Statt Datasette: DVD- oder Blu-ray-Laufwerk

Beim Commodore PC64 handelt es sich um einen originalgetreuen Nachbau des C64. Wie es sich für das Jahr 2010 gehört, steckt unter dem grauen Plastikkleid aber aktuelle Technik. Als CPU kommt ein Atom-Prozessor von Intel zum Einsatz. Der Arbeitsspeicher beträgt satte vier Gigabyte. Eine ein Terabyte große SATA-Festplatte sollte ausreichend Platz für Multimedia-Inhalte aller Art bieten. 

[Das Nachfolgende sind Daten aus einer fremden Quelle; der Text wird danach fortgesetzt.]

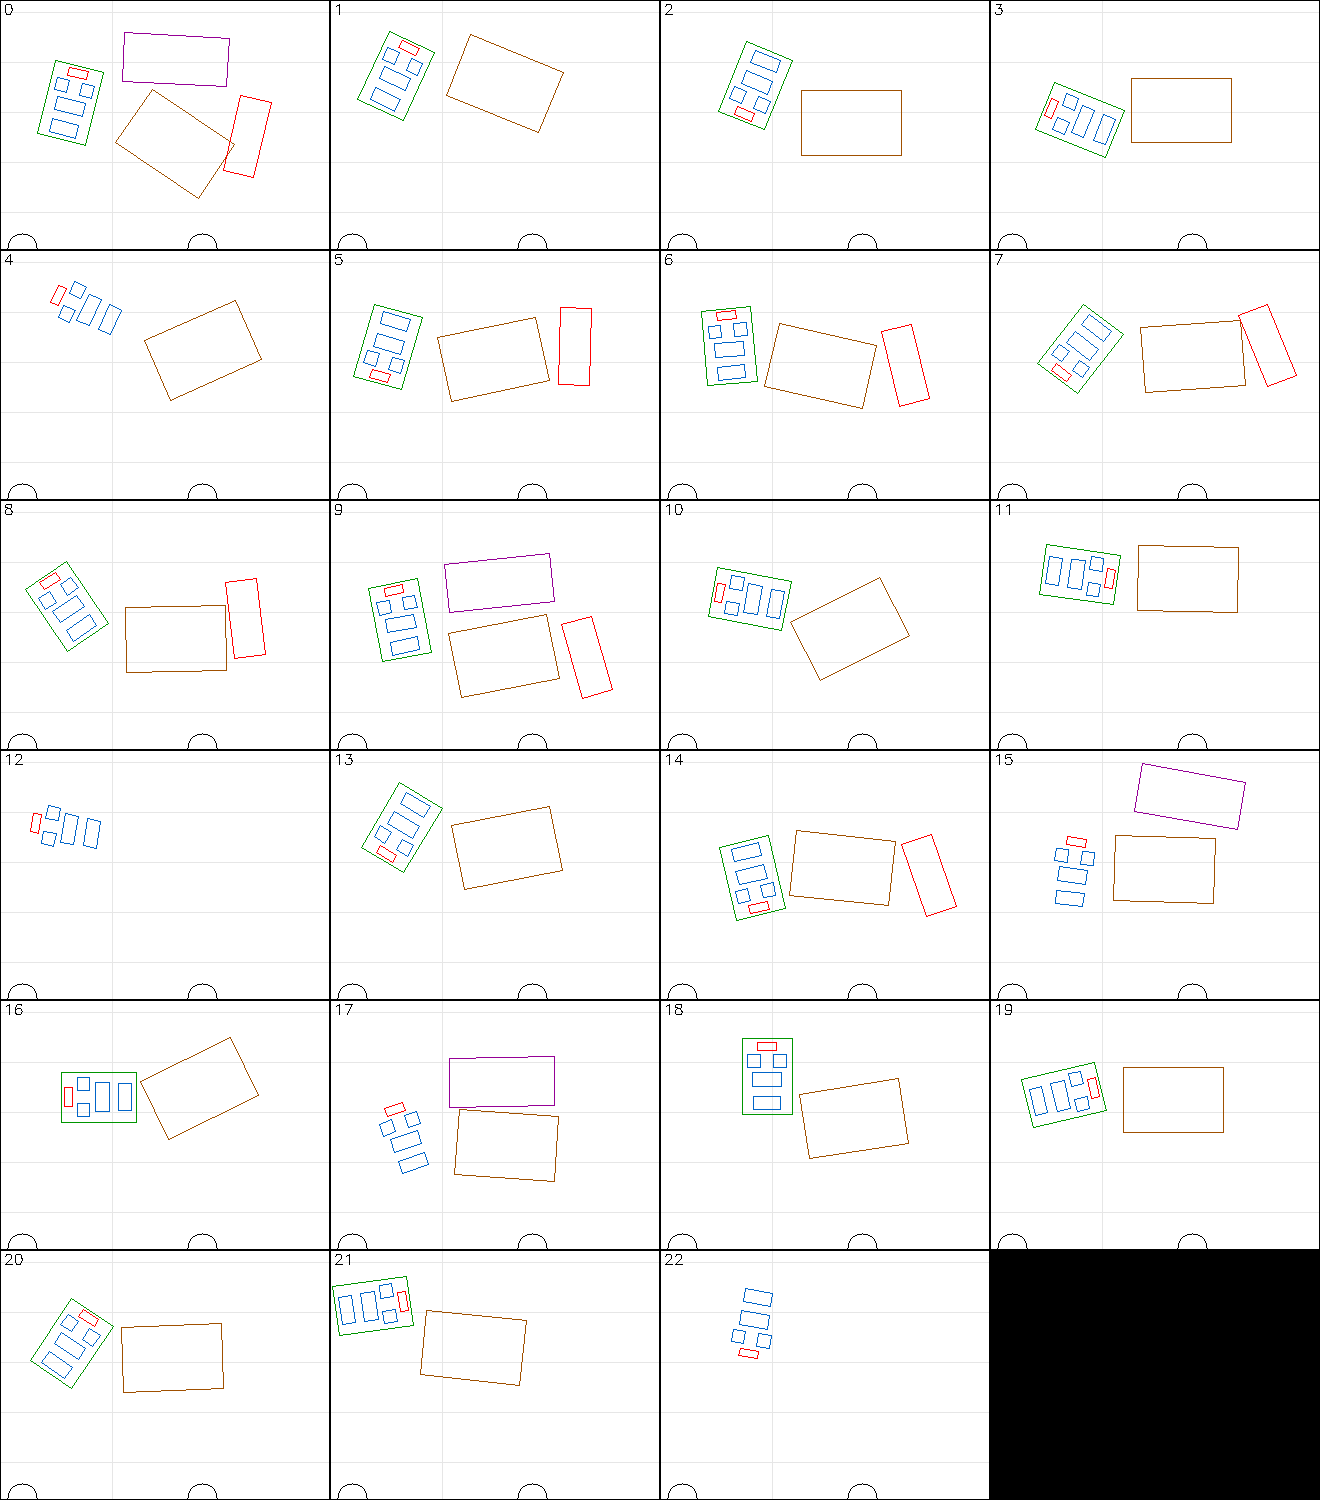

Statt Datasette wird die Neuauflage des C64 auf Wunsch mit einem optischen Laufwerk ausgeliefert. Kunden haben die Wahl zwischen einem DVD/CD- oder einem Blu-ray-Laufwerk. Zur weiteren Ausstattung gehören sechs USB- und ein HDMI-Anschluss, integriertes WLAN- und Bluetooth-Modul sowie ein 6-in-1-Kartenleser.

Wann genau der Commodore PC64 im Handel erhältlich ist steht derzeit noch nicht fest. Der Hersteller spricht lediglich von einer Veröffentlichung noch in diesem Jahr. Auch über den Verkaufspreis schweigt Commodore bislang. Es ist aber davon auszugehen, dass dieser sich im Bereich zwischen 400 und 600 Euro bewegen wird.

Update 26.11.: Neue Details veröffentlicht

Ein paar neue Details wurden jetzt zum Commodore PC64 bekannt gegeben. So wurde der Erscheinungstermin nun mit "Ende 2010" benannt. Außerdem werden bei der Tastatur Cherry-Tasten verwendet, die dieselbe Form haben wie die Originalen. Dadurch soll das typische IBM-Gefühl hervorgerufen werden. Darüber hinaus wurde der Prozessor näher benannt: Es wird ein Intel Dual Core Atom 525 verbaut. Als Grafikchipsatz kommt Nvidias Ion 2 zum Einsatz.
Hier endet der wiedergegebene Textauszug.